Al menarik tangannya agar terlepas dari tangan Bagas. Dengan wajah sengit, ia bertanya, "Ngapain ngasih ID gue ke Acha? Privasi, tahu nggak?"
Bagas menggaruk-garuk tengkuknya. "Sorry, Al. Habisnya, gue kan lagi deket sama Maya. Jadi, kalau butuh info, tanya ke Acha. Nah, gue balas budinya dengan deketin Acha ke elo." Bagas memasang wajah menyesal. "Lagian dia nggak ngetik aneh-aneh, kan? Udah gue peringatin kok."
"Nggak kok, cuman gue blokir aja," jawab Al enteng.
"Buset, jahat banget lo!" Bagas refleks mendorong tubuh Al hingga Al sedikit terjungkal.
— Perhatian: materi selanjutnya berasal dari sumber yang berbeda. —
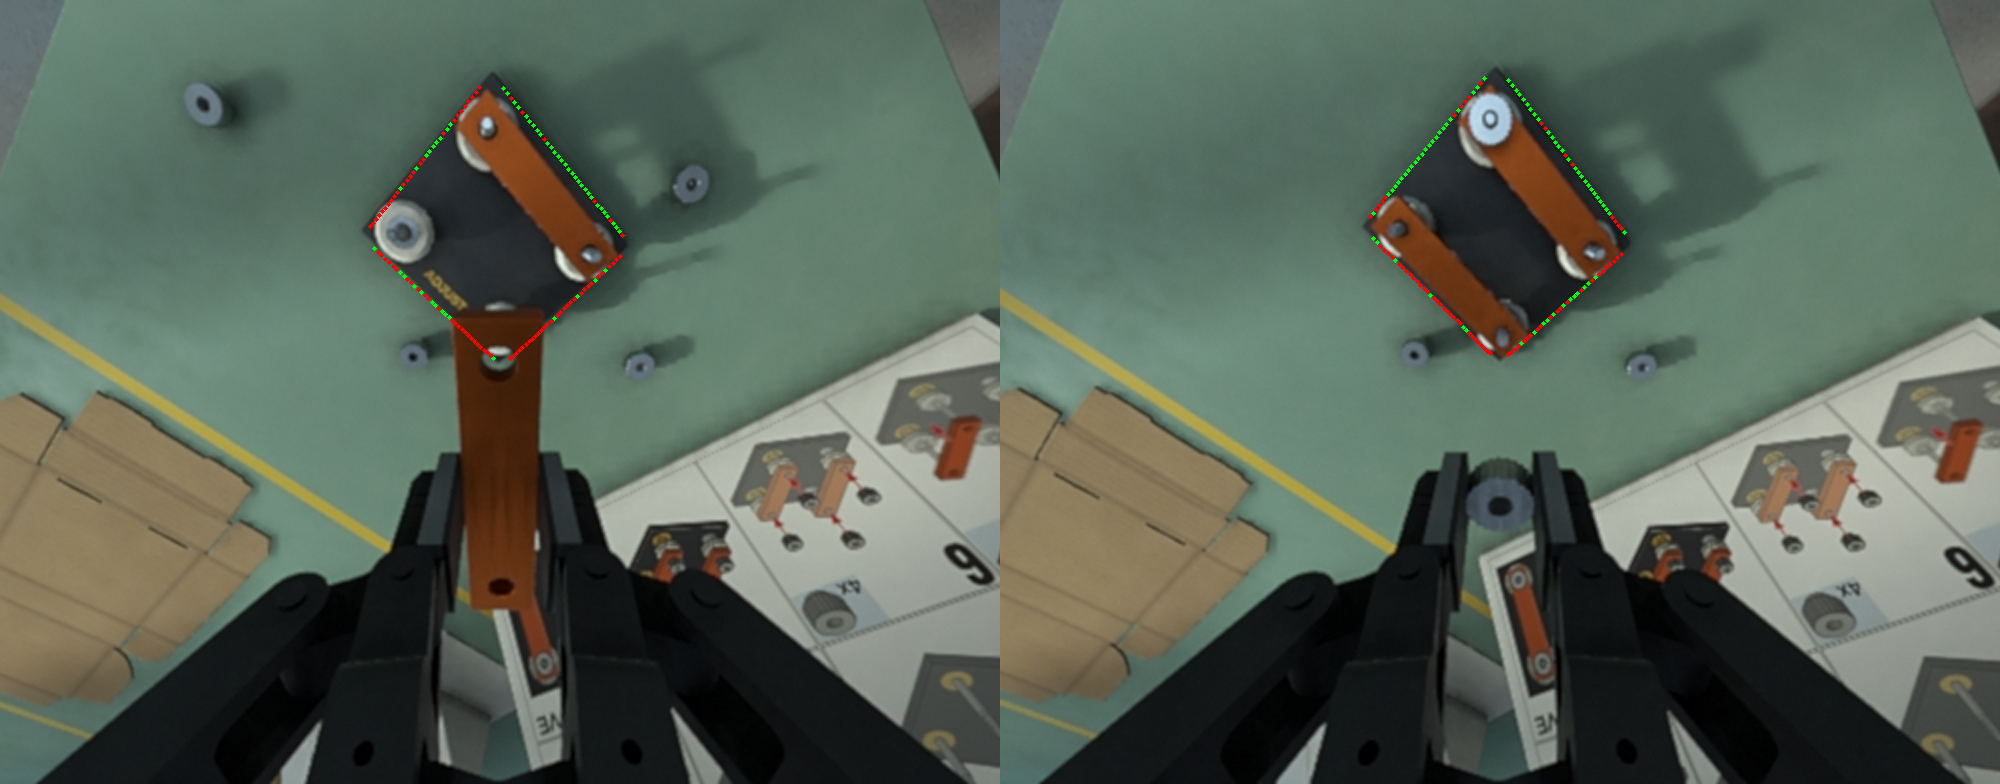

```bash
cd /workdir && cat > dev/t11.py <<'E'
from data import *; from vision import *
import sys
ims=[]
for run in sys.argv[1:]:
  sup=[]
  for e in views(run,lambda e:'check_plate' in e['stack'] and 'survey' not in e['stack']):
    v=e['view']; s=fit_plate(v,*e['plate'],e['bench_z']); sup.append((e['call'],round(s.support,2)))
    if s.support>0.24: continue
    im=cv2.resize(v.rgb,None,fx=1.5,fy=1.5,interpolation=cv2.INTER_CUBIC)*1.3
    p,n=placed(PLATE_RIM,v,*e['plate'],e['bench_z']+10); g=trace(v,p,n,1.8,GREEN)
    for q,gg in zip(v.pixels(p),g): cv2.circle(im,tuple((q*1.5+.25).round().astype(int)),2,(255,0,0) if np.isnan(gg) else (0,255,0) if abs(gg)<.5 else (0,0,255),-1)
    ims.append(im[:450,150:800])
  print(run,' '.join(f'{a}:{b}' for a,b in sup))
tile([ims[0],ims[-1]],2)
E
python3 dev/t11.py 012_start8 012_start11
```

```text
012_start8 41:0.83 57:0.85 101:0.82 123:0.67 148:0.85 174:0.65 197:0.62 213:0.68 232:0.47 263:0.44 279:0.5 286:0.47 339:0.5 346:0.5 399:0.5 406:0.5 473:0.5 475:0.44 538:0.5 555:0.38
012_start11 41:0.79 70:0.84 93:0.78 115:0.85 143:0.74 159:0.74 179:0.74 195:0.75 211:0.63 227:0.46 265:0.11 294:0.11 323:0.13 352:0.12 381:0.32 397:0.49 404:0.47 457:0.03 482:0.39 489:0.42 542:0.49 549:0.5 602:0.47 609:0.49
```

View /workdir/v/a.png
Buru-buru Bagas memperbaiki keseimbangan Al sebelum ia semakin marah. "Ya udah, temenin gue ke Nusa Bangsa ya, mau jemput doi dulu."
"DIH, OGAH!" Al melotot. Ibarat diberi hati, malah minta jantung. Al sudah bagus tidak memarahinya lebih lama lagi, tetapi Bagas justru meminta sesuatu yang merepotkan. "Entar gue ketemu sama tuh cewek dong."
"Ya elah, ketemu doang, alay banget. Lagian searah juga sama rumah lo, nggak ada salahnya berhenti sebentar." Bagas kembali merengek. Kali ini, disertai guncangan badan yang membuat Al pusing.
Al menghela napas. Ia terpaksa mengiyakan ketimbang Bagas menyerangnya dengan berbagai kalimat menyebalkan. Ia paling tidak suka orang yang cerewet—membuat telinganya lelah saja.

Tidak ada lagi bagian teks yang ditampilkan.